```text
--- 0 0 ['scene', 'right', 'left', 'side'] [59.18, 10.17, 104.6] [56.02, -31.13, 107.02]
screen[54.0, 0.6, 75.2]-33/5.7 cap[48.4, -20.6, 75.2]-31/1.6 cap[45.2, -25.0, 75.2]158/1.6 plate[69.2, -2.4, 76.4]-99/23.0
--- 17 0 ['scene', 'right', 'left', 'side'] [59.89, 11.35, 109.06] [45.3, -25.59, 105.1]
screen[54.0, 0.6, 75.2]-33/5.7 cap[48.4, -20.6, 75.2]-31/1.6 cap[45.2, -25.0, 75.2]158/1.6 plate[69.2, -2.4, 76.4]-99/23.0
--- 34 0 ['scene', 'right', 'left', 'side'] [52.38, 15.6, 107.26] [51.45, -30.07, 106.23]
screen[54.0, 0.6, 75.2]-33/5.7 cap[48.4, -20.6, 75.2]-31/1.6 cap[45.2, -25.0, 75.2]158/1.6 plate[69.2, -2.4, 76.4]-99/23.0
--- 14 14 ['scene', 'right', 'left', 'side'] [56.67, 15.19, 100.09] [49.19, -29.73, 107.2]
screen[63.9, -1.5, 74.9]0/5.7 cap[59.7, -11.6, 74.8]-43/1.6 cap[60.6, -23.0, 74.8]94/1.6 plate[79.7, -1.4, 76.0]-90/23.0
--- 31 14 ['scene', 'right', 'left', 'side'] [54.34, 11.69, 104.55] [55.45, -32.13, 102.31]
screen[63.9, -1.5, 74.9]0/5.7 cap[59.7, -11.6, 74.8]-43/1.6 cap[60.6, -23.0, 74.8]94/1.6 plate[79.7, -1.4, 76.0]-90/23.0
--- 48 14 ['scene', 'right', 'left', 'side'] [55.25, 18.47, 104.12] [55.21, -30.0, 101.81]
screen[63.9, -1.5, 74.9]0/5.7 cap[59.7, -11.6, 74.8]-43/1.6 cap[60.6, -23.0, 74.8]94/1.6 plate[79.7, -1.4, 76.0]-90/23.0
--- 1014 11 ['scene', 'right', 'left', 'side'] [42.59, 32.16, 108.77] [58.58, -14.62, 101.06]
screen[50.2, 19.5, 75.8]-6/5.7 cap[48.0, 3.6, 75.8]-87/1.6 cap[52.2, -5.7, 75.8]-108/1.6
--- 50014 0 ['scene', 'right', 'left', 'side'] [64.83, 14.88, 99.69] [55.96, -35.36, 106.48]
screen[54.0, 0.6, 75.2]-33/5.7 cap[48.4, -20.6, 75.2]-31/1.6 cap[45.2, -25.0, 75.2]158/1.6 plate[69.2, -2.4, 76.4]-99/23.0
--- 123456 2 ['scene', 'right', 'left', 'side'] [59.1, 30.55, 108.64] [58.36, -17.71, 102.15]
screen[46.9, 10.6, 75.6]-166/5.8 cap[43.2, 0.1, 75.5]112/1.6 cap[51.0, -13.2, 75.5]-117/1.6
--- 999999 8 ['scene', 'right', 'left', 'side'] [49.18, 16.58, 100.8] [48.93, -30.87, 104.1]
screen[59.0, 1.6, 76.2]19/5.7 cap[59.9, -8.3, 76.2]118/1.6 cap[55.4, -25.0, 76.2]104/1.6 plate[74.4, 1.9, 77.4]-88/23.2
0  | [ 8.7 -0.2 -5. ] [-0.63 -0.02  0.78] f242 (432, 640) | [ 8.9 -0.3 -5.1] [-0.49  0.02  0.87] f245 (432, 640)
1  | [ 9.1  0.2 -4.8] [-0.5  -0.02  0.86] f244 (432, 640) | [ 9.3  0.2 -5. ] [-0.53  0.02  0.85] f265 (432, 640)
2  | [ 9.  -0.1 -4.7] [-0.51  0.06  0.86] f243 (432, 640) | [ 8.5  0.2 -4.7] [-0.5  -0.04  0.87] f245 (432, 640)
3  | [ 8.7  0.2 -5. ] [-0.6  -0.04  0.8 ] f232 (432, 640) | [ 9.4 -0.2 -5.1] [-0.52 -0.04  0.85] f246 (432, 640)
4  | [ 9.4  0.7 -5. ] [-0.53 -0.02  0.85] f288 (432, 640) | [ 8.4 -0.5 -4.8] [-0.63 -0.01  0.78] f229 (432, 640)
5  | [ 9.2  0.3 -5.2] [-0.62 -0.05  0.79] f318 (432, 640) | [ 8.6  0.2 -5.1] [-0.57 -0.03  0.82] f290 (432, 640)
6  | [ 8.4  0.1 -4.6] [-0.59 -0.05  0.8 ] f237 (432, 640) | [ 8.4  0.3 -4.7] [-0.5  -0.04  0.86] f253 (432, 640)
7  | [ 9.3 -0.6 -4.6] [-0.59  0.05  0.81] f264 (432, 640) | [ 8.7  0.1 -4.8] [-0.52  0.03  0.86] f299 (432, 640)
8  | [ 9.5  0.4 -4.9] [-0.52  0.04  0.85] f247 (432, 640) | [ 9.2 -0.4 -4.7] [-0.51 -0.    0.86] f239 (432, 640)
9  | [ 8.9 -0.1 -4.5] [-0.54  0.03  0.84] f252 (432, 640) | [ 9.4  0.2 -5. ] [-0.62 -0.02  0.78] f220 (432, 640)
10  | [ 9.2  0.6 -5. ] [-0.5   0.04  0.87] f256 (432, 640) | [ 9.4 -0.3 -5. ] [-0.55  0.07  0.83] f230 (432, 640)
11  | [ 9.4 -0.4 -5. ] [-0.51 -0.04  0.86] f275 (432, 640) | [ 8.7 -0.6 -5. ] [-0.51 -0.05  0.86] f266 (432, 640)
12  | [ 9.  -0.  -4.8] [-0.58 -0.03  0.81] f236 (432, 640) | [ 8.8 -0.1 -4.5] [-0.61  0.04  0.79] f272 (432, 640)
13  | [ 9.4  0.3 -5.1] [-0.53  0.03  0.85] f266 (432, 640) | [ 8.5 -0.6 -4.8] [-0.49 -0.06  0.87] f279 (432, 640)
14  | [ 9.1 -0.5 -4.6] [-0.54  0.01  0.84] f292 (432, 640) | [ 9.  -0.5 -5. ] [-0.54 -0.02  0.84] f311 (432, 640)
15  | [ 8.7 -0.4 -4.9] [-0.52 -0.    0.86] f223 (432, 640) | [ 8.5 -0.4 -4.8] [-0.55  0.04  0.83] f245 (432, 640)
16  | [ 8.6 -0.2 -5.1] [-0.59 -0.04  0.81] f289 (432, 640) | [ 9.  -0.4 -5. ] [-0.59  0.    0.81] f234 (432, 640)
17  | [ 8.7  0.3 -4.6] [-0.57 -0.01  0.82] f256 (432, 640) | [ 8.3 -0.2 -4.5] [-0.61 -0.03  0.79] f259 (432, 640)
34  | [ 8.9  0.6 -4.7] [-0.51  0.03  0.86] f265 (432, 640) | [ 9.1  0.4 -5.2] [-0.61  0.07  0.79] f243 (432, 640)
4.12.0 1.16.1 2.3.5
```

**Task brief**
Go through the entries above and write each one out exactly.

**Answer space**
```text
--- 0 0 ['scene', 'right', 'left', 'side'] [59.18, 10.17, 104.6] [56.02, -31.13, 107.02]
screen[54.0, 0.6, 75.2]-33/5.7 cap[48.4, -20.6, 75.2]-31/1.6 cap[45.2, -25.0, 75.2]158/1.6 plate[69.2, -2.4, 76.4]-99/23.0
--- 17 0 ['scene', 'right', 'left', 'side'] [59.89, 11.35, 109.06] [45.3, -25.59, 105.1]
screen[54.0, 0.6, 75.2]-33/5.7 cap[48.4, -20.6, 75.2]-31/1.6 cap[45.2, -25.0, 75.2]158/1.6 plate[69.2, -2.4, 76.4]-99/23.0
--- 34 0 ['scene', 'right', 'left', 'side'] [52.38, 15.6, 107.26] [51.45, -30.07, 106.23]
screen[54.0, 0.6, 75.2]-33/5.7 cap[48.4, -20.6, 75.2]-31/1.6 cap[45.2, -25.0, 75.2]158/1.6 plate[69.2, -2.4, 76.4]-99/23.0
--- 14 14 ['scene', 'right', 'left', 'side'] [56.67, 15.19, 100.09] [49.19, -29.73, 107.2]
screen[63.9, -1.5, 74.9]0/5.7 cap[59.7, -11.6, 74.8]-43/1.6 cap[60.6, -23.0, 74.8]94/1.6 plate[79.7, -1.4, 76.0]-90/23.0
--- 31 14 ['scene', 'right', 'left', 'side'] [54.34, 11.69, 104.55] [55.45, -32.13, 102.31]
screen[63.9, -1.5, 74.9]0/5.7 cap[59.7, -11.6, 74.8]-43/1.6 cap[60.6, -23.0, 74.8]94/1.6 plate[79.7, -1.4, 76.0]-90/23.0
--- 48 14 ['scene', 'right', 'left', 'side'] [55.25, 18.47, 104.12] [55.21, -30.0, 101.81]
screen[63.9, -1.5, 74.9]0/5.7 cap[59.7, -11.6, 74.8]-43/1.6 cap[60.6, -23.0, 74.8]94/1.6 plate[79.7, -1.4, 76.0]-90/23.0
--- 1014 11 ['scene', 'right', 'left', 'side'] [42.59, 32.16, 108.77] [58.58, -14.62, 101.06]
screen[50.2, 19.5, 75.8]-6/5.7 cap[48.0, 3.6, 75.8]-87/1.6 cap[52.2, -5.7, 75.8]-108/1.6
--- 50014 0 ['scene', 'right', 'left', 'side'] [64.83, 14.88, 99.69] [55.96, -35.36, 106.48]
screen[54.0, 0.6, 75.2]-33/5.7 cap[48.4, -20.6, 75.2]-31/1.6 cap[45.2, -25.0, 75.2]158/1.6 plate[69.2, -2.4, 76.4]-99/23.0
--- 123456 2 ['scene', 'right', 'left', 'side'] [59.1, 30.55, 108.64] [58.36, -17.71, 102.15]
screen[46.9, 10.6, 75.6]-166/5.8 cap[43.2, 0.1, 75.5]112/1.6 cap[51.0, -13.2, 75.5]-117/1.6
--- 999999 8 ['scene', 'right', 'left', 'side'] [49.18, 16.58, 100.8] [48.93, -30.87, 104.1]
screen[59.0, 1.6, 76.2]19/5.7 cap[59.9, -8.3, 76.2]118/1.6 cap[55.4, -25.0, 76.2]104/1.6 plate[74.4, 1.9, 77.4]-88/23.2
0  | [ 8.7 -0.2 -5. ] [-0.63 -0.02  0.78] f242 (432, 640) | [ 8.9 -0.3 -5.1] [-0.49  0.02  0.87] f245 (432, 640)
1  | [ 9.1  0.2 -4.8] [-0.5  -0.02  0.86] f244 (432, 640) | [ 9.3  0.2 -5. ] [-0.53  0.02  0.85] f265 (432, 640)
2  | [ 9.  -0.1 -4.7] [-0.51  0.06  0.86] f243 (432, 640) | [ 8.5  0.2 -4.7] [-0.5  -0.04  0.87] f245 (432, 640)
3  | [ 8.7  0.2 -5. ] [-0.6  -0.04  0.8 ] f232 (432, 640) | [ 9.4 -0.2 -5.1] [-0.52 -0.04  0.85] f246 (432, 640)
4  | [ 9.4  0.7 -5. ] [-0.53 -0.02  0.85] f288 (432, 640) | [ 8.4 -0.5 -4.8] [-0.63 -0.01  0.78] f229 (432, 640)
5  | [ 9.2  0.3 -5.2] [-0.62 -0.05  0.79] f318 (432, 640) | [ 8.6  0.2 -5.1] [-0.57 -0.03  0.82] f290 (432, 640)
6  | [ 8.4  0.1 -4.6] [-0.59 -0.05  0.8 ] f237 (432, 640) | [ 8.4  0.3 -4.7] [-0.5  -0.04  0.86] f253 (432, 640)
7  | [ 9.3 -0.6 -4.6] [-0.59  0.05  0.81] f264 (432, 640) | [ 8.7  0.1 -4.8] [-0.52  0.03  0.86] f299 (432, 640)
8  | [ 9.5  0.4 -4.9] [-0.52  0.04  0.85] f247 (432, 640) | [ 9.2 -0.4 -4.7] [-0.51 -0.    0.86] f239 (432, 640)
9  | [ 8.9 -0.1 -4.5] [-0.54  0.03  0.84] f252 (432, 640) | [ 9.4  0.2 -5. ] [-0.62 -0.02  0.78] f220 (432, 640)
10  | [ 9.2  0.6 -5. ] [-0.5   0.04  0.87] f256 (432, 640) | [ 9.4 -0.3 -5. ] [-0.55  0.07  0.83] f230 (432, 640)
11  | [ 9.4 -0.4 -5. ] [-0.51 -0.04  0.86] f275 (432, 640) | [ 8.7 -0.6 -5. ] [-0.51 -0.05  0.86] f266 (432, 640)
12  | [ 9.  -0.  -4.8] [-0.58 -0.03  0.81] f236 (432, 640) | [ 8.8 -0.1 -4.5] [-0.61  0.04  0.79] f272 (432, 640)
13  | [ 9.4  0.3 -5.1] [-0.53  0.03  0.85] f266 (432, 640) | [ 8.5 -0.6 -4.8] [-0.49 -0.06  0.87] f279 (432, 640)
14  | [ 9.1 -0.5 -4.6] [-0.54  0.01  0.84] f292 (432, 640) | [ 9.  -0.5 -5. ] [-0.54 -0.02  0.84] f311 (432, 640)
15  | [ 8.7 -0.4 -4.9] [-0.52 -0.    0.86] f223 (432, 640) | [ 8.5 -0.4 -4.8] [-0.55  0.04  0.83] f245 (432, 640)
16  | [ 8.6 -0.2 -5.1] [-0.59 -0.04  0.81] f289 (432, 640) | [ 9.  -0.4 -5. ] [-0.59  0.    0.81] f234 (432, 640)
17  | [ 8.7  0.3 -4.6] [-0.57 -0.01  0.82] f256 (432, 640) | [ 8.3 -0.2 -4.5] [-0.61 -0.03  0.79] f259 (432, 640)
34  | [ 8.9  0.6 -4.7] [-0.51  0.03  0.86] f265 (432, 640) | [ 9.1  0.4 -5.2] [-0.61  0.07  0.79] f243 (432, 640)
4.12.0 1.16.1 2.3.5
```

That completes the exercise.